Pero tal como estaban las cosas, dudaba que el maer me pidiera ayuda para nada, y menos aún para algo tan delicado como cortejar a una dama. El día anterior ni siquiera me había llamado.

Era evidente que había caído en desgracia, y tenía la impresión de que Stapes había tenido algo que ver. Después de lo que había visto dos noches atrás en la torre de Caudicus, era evidente que Stapes participaba en la conspiración para envenenar al maer.

Decidí esperar, aunque eso significara pasarme todo el día encerrado en mis habitaciones. No era tan necio como para arriesgar la opinión que Alveron tenía de mí, que ya era bastante pobre, presentándome en sus aposentos sin que me hubiera llamado.
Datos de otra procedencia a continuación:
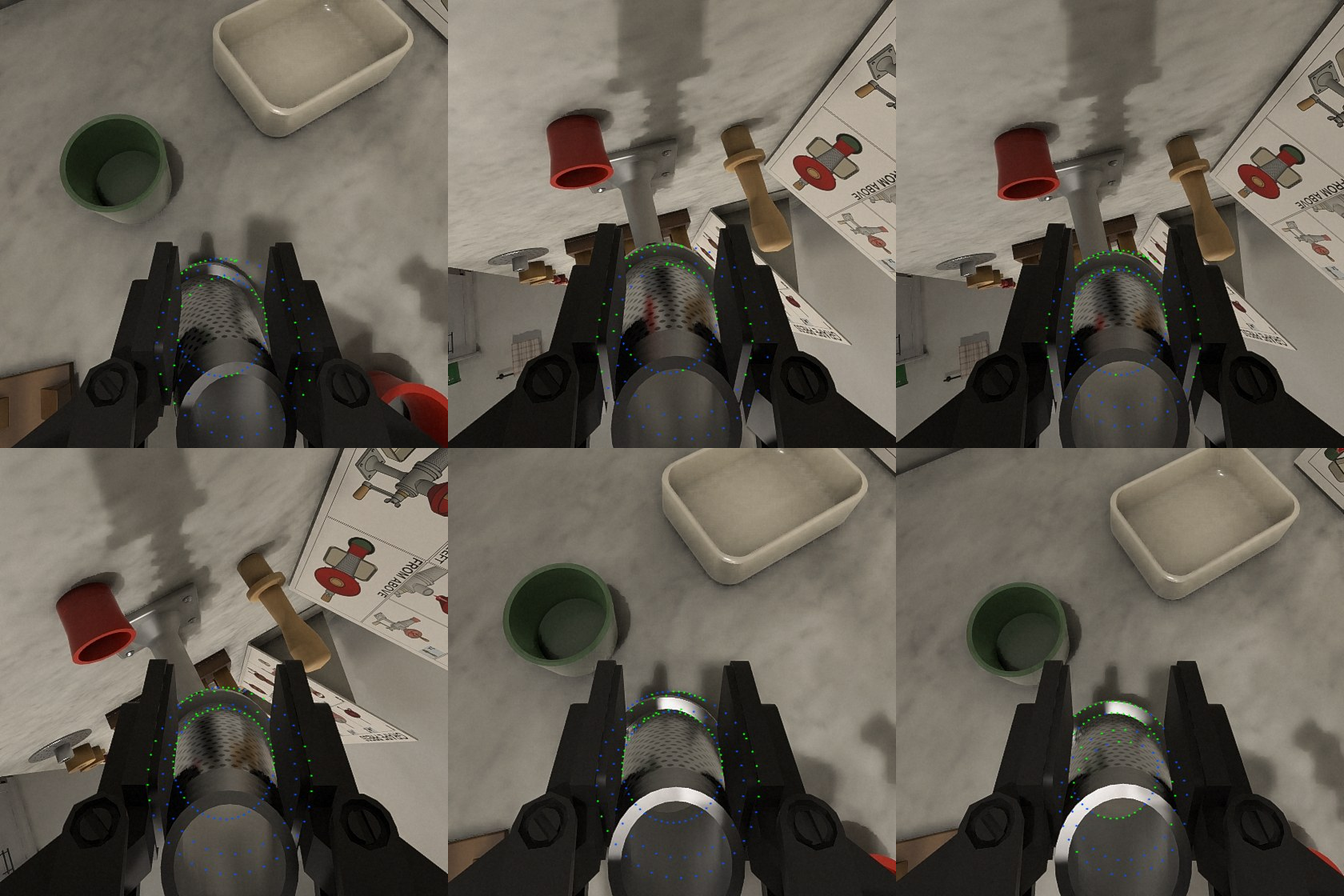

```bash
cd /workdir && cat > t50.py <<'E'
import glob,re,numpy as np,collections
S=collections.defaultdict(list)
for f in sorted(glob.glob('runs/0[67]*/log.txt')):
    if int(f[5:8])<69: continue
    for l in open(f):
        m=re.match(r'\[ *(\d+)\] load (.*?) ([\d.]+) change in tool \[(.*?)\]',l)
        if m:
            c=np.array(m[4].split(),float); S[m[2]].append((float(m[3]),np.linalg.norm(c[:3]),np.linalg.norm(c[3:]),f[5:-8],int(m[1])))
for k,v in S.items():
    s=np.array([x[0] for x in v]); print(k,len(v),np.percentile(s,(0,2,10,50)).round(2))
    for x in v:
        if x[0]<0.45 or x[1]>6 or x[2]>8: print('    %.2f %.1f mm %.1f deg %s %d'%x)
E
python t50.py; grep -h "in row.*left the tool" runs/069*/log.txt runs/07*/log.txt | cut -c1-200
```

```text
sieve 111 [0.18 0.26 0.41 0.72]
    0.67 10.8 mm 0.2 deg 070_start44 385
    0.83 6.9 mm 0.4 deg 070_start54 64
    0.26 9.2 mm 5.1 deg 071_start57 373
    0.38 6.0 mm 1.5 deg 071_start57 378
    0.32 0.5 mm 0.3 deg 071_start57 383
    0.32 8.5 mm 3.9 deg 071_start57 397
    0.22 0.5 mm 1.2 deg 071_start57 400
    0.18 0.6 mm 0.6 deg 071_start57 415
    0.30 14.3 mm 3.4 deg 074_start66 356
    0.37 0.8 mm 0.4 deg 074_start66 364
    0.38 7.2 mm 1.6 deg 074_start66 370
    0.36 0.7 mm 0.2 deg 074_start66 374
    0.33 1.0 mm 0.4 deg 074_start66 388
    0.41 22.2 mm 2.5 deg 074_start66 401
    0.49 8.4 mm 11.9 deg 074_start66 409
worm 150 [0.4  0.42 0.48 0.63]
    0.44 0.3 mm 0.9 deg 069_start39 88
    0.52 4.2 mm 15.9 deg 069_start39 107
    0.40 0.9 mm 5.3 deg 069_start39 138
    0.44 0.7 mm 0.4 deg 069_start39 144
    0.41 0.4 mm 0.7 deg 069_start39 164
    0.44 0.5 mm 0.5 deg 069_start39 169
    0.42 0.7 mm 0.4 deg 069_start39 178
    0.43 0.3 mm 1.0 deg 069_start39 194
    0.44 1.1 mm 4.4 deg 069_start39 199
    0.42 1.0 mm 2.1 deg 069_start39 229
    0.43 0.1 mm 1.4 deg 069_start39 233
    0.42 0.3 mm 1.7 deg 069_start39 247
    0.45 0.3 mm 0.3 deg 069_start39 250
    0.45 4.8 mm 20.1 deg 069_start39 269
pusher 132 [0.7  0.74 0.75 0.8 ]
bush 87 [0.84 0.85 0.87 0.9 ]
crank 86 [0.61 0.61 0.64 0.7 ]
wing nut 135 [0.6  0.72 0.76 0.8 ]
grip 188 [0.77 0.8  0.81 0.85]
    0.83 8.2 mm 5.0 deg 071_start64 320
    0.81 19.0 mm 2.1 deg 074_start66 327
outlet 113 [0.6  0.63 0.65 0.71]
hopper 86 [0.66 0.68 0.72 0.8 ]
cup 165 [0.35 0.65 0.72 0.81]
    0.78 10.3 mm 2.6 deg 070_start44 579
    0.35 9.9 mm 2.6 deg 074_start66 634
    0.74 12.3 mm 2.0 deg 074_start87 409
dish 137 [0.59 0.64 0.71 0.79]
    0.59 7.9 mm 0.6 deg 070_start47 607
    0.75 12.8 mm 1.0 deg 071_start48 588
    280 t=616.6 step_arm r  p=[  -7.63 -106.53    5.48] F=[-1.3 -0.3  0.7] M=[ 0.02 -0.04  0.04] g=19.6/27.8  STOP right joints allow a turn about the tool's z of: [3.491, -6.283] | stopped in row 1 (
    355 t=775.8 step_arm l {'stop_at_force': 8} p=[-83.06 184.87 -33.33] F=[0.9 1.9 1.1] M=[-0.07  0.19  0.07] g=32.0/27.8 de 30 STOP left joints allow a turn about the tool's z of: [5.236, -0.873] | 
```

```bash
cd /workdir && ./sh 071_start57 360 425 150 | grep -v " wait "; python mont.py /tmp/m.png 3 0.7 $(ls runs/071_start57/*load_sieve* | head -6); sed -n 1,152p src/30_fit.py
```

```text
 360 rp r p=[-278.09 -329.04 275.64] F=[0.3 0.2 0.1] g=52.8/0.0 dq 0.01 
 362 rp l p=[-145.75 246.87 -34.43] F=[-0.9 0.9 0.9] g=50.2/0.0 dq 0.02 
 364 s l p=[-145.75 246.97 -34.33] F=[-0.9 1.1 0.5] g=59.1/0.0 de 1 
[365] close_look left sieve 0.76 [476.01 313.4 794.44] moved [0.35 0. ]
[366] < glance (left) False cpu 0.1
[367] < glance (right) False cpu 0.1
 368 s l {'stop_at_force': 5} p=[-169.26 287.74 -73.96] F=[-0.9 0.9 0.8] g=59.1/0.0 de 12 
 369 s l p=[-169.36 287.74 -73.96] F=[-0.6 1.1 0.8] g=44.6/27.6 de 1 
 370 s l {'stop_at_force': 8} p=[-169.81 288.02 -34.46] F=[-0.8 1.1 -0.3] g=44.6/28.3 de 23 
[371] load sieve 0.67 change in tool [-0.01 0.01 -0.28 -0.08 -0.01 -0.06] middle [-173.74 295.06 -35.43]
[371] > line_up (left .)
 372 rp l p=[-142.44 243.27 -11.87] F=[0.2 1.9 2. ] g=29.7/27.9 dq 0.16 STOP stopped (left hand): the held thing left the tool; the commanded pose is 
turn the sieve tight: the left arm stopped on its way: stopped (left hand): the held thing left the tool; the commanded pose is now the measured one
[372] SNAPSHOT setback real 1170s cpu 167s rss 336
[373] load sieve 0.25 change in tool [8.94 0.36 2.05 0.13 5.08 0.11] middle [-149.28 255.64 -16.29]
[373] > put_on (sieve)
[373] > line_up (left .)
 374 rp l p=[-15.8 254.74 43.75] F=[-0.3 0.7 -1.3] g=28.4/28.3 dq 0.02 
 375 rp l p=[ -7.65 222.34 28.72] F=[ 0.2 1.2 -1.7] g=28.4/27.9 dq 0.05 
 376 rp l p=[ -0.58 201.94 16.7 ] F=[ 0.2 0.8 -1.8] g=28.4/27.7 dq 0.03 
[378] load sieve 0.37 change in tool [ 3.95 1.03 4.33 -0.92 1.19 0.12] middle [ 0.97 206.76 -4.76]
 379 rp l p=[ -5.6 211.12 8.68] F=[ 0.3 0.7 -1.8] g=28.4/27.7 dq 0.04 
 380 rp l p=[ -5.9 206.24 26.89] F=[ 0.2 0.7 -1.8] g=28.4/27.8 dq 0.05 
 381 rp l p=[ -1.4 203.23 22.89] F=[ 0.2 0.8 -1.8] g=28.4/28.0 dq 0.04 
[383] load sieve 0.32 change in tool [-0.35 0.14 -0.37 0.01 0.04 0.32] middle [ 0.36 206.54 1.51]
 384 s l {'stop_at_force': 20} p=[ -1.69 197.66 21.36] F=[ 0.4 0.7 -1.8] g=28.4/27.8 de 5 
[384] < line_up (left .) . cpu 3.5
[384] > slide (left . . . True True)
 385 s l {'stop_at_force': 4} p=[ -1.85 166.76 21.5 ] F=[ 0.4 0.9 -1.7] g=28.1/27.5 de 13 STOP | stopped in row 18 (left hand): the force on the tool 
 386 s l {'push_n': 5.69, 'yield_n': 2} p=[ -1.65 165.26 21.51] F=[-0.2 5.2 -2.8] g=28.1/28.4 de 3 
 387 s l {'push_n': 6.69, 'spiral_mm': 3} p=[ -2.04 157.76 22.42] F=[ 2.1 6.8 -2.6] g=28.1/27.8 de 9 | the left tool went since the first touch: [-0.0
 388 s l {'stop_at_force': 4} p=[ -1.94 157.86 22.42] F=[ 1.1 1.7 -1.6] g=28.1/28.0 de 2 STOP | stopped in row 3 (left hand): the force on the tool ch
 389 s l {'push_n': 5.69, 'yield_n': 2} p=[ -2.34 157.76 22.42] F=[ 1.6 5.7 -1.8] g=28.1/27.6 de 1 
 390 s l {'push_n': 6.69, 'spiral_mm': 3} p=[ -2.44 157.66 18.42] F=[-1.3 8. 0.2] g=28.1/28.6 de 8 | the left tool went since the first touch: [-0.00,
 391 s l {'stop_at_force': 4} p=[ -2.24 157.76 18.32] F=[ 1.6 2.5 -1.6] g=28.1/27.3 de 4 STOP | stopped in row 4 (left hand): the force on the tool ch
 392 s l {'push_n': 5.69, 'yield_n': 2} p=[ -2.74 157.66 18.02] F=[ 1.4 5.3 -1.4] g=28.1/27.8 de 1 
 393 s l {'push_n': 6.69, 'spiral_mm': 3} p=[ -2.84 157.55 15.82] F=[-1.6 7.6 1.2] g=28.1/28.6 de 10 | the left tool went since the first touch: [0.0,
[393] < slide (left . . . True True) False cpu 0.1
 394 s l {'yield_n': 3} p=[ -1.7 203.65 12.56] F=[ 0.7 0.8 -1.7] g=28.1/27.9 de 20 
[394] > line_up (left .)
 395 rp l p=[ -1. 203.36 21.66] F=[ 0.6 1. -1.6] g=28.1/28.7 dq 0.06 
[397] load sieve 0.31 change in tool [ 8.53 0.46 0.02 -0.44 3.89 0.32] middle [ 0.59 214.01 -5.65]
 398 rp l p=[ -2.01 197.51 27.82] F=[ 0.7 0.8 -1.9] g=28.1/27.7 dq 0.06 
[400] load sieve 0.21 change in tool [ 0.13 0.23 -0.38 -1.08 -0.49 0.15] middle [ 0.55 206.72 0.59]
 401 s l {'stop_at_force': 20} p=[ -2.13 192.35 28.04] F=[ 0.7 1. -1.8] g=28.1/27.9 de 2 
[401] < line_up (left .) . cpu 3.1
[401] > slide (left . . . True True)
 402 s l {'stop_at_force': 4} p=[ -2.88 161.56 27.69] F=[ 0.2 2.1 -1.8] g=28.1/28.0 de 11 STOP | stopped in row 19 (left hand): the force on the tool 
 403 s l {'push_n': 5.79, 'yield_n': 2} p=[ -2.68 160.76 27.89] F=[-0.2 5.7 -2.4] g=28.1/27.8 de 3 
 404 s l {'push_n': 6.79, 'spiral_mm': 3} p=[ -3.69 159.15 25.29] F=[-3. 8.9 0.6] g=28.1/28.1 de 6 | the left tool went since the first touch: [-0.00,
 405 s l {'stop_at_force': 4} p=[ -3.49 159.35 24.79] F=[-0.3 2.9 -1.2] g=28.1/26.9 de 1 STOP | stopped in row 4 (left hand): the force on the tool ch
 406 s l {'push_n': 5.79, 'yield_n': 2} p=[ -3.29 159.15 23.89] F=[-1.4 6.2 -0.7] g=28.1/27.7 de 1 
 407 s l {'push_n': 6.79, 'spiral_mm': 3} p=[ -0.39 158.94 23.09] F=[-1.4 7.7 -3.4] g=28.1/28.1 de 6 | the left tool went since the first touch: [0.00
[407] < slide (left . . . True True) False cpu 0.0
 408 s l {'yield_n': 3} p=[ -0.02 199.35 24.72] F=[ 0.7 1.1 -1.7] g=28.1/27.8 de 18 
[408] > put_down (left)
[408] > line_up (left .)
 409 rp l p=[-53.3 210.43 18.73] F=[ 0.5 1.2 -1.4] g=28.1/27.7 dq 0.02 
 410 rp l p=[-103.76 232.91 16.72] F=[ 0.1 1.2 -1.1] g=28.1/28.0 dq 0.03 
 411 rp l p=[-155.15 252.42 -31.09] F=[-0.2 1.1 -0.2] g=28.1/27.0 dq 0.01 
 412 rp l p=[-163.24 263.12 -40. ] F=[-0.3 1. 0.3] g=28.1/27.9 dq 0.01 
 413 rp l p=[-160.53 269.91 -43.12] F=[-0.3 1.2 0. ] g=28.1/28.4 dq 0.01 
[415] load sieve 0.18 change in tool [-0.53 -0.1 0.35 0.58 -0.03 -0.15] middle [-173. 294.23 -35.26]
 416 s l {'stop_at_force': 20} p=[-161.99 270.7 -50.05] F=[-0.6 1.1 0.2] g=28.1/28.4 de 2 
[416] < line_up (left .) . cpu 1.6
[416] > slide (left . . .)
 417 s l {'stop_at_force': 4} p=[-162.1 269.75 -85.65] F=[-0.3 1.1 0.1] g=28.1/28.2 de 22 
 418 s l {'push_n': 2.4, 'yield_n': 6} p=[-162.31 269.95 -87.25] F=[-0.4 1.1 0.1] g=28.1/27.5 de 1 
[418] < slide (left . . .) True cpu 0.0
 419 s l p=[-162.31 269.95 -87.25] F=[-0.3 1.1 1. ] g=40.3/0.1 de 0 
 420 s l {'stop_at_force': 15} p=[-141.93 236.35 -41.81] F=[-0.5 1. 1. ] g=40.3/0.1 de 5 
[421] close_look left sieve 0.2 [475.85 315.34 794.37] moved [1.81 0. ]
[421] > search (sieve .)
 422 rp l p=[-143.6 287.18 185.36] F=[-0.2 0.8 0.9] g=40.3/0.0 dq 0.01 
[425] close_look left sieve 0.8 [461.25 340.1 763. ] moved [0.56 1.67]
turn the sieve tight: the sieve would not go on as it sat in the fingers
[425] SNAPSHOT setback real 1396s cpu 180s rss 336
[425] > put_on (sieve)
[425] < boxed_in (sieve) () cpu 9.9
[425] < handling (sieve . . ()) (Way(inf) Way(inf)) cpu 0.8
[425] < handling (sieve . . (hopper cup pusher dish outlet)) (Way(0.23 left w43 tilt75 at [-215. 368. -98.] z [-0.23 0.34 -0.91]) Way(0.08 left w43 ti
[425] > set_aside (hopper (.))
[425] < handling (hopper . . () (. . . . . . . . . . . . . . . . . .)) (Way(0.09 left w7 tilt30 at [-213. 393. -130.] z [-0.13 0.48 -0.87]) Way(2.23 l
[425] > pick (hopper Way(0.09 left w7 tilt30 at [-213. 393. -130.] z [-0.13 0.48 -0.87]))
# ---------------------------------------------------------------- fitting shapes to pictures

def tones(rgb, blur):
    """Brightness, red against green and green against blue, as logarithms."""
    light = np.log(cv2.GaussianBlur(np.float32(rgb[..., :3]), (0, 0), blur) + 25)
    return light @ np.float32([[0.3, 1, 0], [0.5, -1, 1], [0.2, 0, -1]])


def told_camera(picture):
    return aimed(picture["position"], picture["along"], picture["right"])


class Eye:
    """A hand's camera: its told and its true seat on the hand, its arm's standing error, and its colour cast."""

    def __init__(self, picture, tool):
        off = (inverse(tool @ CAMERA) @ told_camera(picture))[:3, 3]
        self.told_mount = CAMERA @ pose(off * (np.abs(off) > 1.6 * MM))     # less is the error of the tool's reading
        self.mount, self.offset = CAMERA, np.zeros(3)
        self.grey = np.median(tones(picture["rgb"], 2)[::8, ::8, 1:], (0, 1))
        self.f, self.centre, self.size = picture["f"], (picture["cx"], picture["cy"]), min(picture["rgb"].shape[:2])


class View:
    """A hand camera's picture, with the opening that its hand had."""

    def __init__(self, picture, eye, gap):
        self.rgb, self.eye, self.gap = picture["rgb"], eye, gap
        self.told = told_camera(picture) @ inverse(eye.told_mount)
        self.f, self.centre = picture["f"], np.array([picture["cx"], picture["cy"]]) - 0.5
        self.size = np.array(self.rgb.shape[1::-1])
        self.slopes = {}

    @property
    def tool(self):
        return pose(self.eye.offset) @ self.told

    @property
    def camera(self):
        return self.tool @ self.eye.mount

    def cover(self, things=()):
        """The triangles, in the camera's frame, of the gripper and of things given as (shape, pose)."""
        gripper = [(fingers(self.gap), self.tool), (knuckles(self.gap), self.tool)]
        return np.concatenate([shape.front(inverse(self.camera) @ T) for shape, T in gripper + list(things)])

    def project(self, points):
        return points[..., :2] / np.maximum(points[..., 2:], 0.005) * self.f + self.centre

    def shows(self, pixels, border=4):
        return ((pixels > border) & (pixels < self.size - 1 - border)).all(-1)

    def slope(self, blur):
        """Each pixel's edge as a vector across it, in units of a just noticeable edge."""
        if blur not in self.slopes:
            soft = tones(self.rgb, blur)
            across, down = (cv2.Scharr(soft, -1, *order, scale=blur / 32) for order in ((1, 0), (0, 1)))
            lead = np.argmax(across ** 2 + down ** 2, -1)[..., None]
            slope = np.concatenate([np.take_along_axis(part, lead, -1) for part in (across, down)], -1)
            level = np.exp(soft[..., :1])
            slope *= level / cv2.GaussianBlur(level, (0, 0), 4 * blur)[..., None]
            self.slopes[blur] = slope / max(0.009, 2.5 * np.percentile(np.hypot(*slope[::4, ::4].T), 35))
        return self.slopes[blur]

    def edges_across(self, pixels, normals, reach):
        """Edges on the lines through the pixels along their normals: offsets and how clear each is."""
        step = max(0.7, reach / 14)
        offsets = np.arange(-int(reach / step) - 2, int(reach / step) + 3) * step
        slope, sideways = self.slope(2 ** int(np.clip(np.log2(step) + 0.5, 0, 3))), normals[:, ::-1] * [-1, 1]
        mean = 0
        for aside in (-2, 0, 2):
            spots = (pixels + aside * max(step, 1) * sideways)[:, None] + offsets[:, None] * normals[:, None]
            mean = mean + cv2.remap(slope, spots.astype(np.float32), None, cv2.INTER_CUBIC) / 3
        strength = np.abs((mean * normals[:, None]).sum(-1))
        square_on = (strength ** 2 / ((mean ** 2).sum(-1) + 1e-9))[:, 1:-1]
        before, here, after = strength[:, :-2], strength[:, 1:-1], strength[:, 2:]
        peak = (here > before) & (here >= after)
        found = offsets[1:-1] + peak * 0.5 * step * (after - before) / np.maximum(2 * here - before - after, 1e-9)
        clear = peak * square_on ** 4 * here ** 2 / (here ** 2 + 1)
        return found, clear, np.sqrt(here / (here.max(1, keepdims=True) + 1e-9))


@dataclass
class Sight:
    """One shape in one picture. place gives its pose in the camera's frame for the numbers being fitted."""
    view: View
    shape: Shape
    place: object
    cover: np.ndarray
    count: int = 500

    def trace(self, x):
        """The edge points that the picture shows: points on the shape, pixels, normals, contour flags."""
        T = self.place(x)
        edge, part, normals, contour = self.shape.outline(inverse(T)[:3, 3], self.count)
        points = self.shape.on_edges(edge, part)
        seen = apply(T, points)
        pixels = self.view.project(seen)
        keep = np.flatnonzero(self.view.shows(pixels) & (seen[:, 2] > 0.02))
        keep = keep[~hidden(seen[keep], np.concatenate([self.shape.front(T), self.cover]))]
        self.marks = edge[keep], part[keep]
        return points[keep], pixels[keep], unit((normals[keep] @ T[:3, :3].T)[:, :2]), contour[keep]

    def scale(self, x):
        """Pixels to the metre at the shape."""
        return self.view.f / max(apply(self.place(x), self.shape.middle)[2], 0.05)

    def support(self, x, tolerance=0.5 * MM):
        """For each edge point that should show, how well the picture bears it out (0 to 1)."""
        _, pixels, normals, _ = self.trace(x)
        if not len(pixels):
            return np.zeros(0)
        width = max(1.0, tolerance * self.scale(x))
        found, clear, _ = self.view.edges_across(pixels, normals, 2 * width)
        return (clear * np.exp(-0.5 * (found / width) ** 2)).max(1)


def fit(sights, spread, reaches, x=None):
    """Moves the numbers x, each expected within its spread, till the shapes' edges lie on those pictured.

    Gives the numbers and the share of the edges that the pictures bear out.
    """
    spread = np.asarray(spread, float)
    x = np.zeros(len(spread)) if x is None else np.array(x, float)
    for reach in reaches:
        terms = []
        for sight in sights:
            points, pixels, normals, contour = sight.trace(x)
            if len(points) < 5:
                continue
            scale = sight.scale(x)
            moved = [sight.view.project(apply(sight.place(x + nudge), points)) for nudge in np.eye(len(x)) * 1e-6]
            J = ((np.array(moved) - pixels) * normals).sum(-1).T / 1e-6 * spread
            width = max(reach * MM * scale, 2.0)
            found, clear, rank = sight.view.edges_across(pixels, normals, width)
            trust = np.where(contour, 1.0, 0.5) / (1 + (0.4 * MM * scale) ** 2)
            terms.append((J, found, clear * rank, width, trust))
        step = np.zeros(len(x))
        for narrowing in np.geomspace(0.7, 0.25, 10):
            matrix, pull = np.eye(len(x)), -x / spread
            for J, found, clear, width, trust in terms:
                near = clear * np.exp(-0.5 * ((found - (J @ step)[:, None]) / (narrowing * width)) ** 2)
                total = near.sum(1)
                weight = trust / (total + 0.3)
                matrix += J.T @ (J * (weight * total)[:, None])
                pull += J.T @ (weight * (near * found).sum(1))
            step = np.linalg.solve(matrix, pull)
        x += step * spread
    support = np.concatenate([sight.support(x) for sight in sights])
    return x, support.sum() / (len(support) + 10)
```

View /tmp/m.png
Una hora antes de la comida, vino a verme el vizconde Guermen con unas cuantas hojas de chismorreos escritas a mano. También llevaba una baraja de cartas; quizá se hubiera propuesto imitar a Bredon. Me propuso enseñarme a jugar a truz, y como yo estaba aprendiendo ese juego, accedí a jugar apostando un sueldo de plata por mano.

Guermen cometió el error de dejarme repartir, y se marchó un tanto enfurruñado después de que le ganara dieciocho manos seguidas. Supongo que habría podido ser un poco más sutil. Habría podido jugar con él como con un pescado colgando de una caña, y estafarle la mitad de su finca, pero no estaba de humor para esas cosas. No tenía pensamientos agradables, y prefería estar a solas con ellos.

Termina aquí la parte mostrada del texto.